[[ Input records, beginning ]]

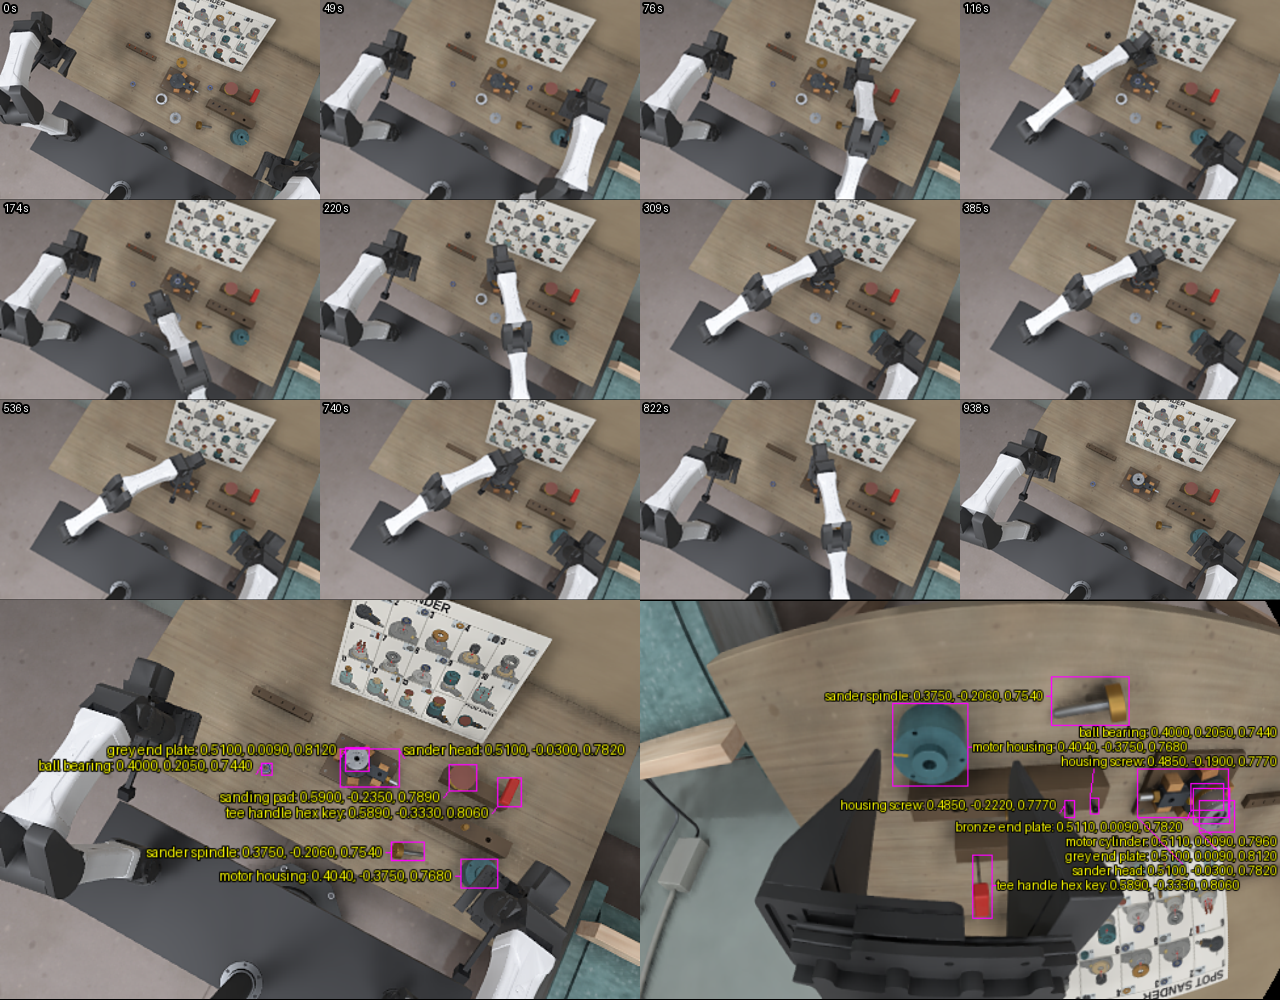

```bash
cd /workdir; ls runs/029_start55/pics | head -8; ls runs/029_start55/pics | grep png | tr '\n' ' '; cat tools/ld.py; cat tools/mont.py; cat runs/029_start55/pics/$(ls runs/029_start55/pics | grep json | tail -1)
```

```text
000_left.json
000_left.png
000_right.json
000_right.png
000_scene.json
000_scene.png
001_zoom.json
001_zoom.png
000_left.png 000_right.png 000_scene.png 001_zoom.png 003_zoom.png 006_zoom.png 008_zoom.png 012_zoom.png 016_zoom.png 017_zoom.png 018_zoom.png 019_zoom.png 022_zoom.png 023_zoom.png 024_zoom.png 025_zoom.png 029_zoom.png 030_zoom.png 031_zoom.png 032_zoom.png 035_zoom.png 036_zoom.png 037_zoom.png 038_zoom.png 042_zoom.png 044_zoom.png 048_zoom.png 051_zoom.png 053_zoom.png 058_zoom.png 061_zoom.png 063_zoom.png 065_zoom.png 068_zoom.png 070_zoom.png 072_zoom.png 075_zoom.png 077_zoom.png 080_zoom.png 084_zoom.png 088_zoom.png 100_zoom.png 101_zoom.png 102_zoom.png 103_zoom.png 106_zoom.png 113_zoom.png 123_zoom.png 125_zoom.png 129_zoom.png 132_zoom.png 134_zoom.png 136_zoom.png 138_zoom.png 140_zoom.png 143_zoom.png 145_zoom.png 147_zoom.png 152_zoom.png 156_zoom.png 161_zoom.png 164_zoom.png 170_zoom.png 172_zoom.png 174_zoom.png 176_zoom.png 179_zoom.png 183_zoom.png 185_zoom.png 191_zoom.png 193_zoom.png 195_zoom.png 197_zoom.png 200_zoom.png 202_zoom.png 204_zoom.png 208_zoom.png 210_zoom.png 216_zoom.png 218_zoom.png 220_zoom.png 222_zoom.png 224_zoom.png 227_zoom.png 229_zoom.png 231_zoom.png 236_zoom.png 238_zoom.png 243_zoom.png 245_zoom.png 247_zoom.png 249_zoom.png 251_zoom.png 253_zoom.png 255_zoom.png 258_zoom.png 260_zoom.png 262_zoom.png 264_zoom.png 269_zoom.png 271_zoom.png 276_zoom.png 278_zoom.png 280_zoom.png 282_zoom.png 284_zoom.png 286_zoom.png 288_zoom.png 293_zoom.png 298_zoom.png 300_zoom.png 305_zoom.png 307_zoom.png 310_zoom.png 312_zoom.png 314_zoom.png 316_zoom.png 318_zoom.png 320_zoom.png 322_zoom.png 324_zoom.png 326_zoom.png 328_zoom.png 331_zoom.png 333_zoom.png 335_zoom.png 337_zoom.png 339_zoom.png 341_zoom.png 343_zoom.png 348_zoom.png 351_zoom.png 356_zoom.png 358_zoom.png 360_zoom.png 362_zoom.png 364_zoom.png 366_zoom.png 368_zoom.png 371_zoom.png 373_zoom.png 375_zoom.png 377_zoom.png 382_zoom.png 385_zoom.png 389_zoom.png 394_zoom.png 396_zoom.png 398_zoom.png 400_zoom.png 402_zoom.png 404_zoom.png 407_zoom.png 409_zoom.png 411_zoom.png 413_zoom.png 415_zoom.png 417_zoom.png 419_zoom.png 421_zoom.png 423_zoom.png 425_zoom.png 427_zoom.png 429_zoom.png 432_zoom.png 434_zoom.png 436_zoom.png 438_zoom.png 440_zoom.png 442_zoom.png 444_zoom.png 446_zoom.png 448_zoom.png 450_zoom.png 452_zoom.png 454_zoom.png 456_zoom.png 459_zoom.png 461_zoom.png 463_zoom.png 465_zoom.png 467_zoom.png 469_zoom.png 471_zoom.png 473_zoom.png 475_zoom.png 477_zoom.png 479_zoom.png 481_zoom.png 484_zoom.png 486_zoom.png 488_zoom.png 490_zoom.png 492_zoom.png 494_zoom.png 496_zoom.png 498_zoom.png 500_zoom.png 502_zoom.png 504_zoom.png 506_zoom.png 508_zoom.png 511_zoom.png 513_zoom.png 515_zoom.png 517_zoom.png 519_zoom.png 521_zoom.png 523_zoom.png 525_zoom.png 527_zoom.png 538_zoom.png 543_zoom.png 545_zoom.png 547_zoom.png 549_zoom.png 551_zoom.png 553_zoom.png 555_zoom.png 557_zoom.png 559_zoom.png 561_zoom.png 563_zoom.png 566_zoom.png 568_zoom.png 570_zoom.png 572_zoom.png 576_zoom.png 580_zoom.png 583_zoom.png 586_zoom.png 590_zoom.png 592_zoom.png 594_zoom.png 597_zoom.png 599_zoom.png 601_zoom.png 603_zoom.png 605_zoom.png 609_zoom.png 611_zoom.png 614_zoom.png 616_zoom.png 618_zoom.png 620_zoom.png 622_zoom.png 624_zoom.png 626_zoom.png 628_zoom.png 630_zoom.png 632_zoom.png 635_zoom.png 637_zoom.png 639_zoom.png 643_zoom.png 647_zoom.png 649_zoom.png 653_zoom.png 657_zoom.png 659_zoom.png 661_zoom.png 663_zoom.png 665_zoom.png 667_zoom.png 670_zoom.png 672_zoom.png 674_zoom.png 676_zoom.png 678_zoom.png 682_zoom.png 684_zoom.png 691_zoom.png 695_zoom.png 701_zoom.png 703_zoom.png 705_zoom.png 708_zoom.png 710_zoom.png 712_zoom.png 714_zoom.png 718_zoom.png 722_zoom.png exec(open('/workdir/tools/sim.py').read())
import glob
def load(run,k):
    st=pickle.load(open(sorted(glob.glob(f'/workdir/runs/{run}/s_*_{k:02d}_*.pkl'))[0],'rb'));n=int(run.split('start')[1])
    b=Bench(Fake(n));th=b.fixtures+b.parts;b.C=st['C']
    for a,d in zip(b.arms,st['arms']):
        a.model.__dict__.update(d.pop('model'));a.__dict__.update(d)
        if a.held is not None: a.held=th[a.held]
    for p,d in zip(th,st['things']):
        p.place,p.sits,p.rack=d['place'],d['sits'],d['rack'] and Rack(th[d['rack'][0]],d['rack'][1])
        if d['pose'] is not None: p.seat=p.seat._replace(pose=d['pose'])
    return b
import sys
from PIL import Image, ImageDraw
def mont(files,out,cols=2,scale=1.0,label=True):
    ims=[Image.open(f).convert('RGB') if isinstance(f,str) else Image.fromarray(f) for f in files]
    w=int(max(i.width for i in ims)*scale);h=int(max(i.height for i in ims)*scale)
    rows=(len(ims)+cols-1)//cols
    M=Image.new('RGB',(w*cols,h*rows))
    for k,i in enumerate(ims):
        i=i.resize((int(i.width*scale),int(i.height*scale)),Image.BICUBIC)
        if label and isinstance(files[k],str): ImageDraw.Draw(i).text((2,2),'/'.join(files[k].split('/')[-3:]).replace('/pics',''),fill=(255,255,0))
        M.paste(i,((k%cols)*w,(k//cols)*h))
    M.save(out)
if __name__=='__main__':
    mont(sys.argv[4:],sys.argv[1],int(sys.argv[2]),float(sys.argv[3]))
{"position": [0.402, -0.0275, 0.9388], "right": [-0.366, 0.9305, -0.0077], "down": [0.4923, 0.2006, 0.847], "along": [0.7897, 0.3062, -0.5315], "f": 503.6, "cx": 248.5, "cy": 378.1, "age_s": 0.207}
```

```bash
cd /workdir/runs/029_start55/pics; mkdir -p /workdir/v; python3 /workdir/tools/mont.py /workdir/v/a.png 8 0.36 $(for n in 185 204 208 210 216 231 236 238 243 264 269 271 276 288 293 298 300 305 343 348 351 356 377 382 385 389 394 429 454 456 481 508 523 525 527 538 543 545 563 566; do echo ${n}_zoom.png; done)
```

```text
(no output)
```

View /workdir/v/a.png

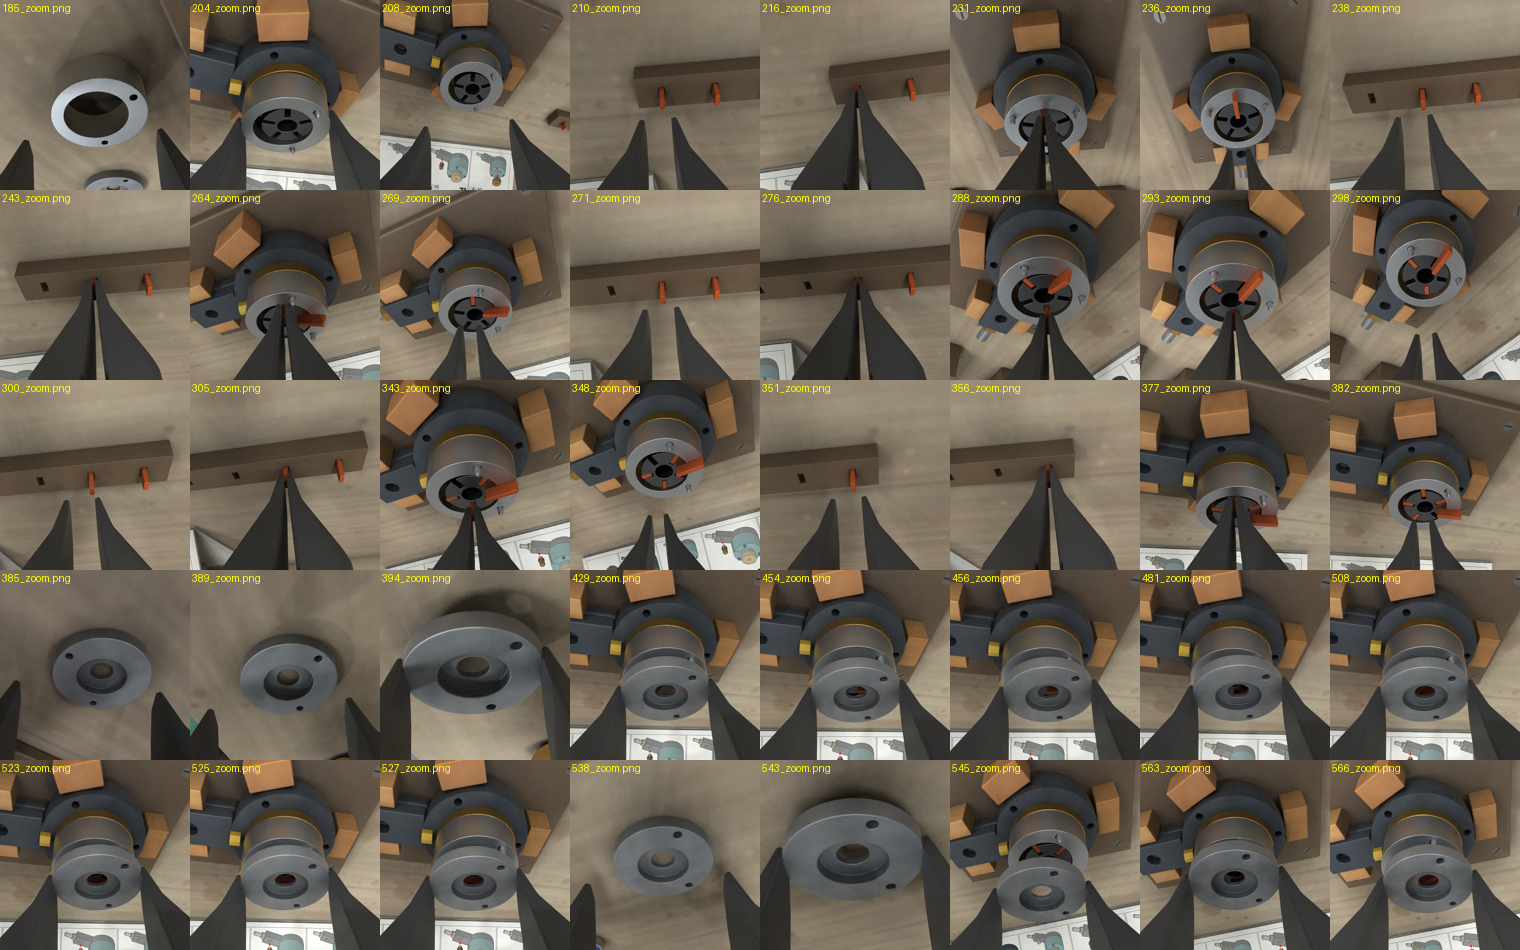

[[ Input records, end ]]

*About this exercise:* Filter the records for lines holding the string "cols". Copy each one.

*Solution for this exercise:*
def mont(files,out,cols=2,scale=1.0,label=True):
    rows=(len(ims)+cols-1)//cols
    M=Image.new('RGB',(w*cols,h*rows))
        M.paste(i,((k%cols)*w,(k//cols)*h))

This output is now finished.